Myrnin, Claire realized, was still getting shocks from the collar. He was just . . . ignoring them. Hannah realized it, too, and she didn’t like it; she unsnapped the fastener on her sidearm as Myrnin leaped over the balcony’s edge and landed catlike beside the body of his victim.
“You can stop that now,” he said to Hannah. His voice was uneven and ragged, and his eyes were burning red, but she still shook her head.
“I can’t,” she said. “The others are starving. If I release them, they’ll rip us apart. We’ve got blood. We’re bringing it in. Myrnin, back off. Don’t make me have to hurt you.”
He laughed, in a tense and wildly crazy way that made Claire get a very bad feeling in her stomach. “Hurt me?” he asked. “How would you do that? By taking away everything I love? Everything I honor? You’re too late, Hannah. Far too late. Fallon already did that.”
Claire’s terrible feeling suddenly condensed into a heavy, sickening weight. “He took Jesse,” she said. “Fallon took Jesse.”
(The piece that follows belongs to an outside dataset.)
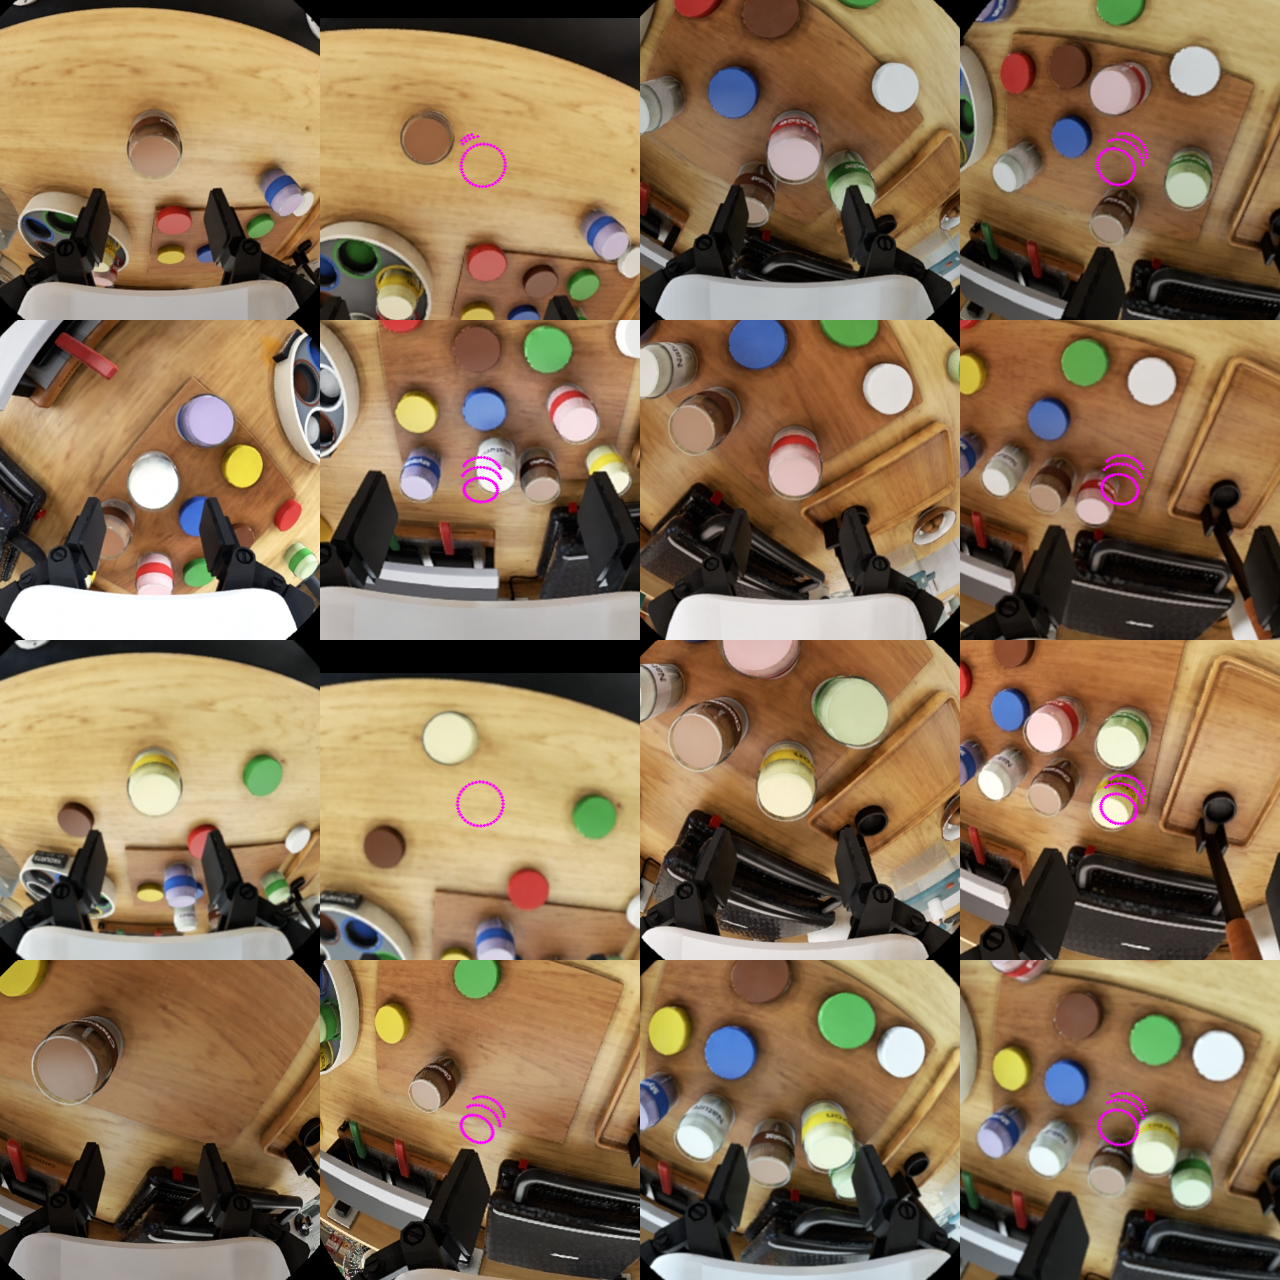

“Because he knew it would hurt me,” Myrnin said. “Fallon likes to pretend his crusade is to save us, but in the end it’s about me. He wants to see me suffer, for turning him vampire so long ago. For abandoning him once I did. It is my fault, you know. All my fault. But Lady Grey shouldn’t pay the price.”
“We have to save her,” Claire said, and turned to Hannah. “We have to.”
“Never thought I’d say that, but, yeah, she’s our friend, too,” Shane agreed. He dumped the armload of blood bags on the floor next to the fountain, and Claire added her own to the pile.
“Then the faster we get the blood in, the faster you can go find her,” Hannah said. “Help move it.”
Myrnin, despite the shock collar still crackling around his neck, despite the intense sunlight outside, helped them carry the rest of the blood into the atrium, running back and forth, until the pile of bags was waist-high, and the trunk and backseat of the cruiser were empty.
Claire remembered, despite the frantic pace, that they still had a problem—a big one. “The hellhounds,” she said. “Fallon could activate them at any time. If Hannah turns against us—”
“I’ve been working on adapting Fallon’s filthy cure to the purpose,” Myrnin said. “During my time outside this prison. I have a small supply made up in my lab. It’s hidden in the back by my armchair, behind a pile of books. Enough for three more doses, if you’re careful. Oh, and while you’re there, do feed Bob. He’s been hunting on his own lately, but he does enjoy being shown a little kindness.”
And that, Claire thought, was Myrnin in a nutshell. He was capable of wild mood swings that went from murder to concern for a spider in under five minutes. In the end, loving Myrnin, really loving him, would be like living with an unexploded bomb—sooner or later it was bound to go off, and for someone fragile and human, it would be fatal.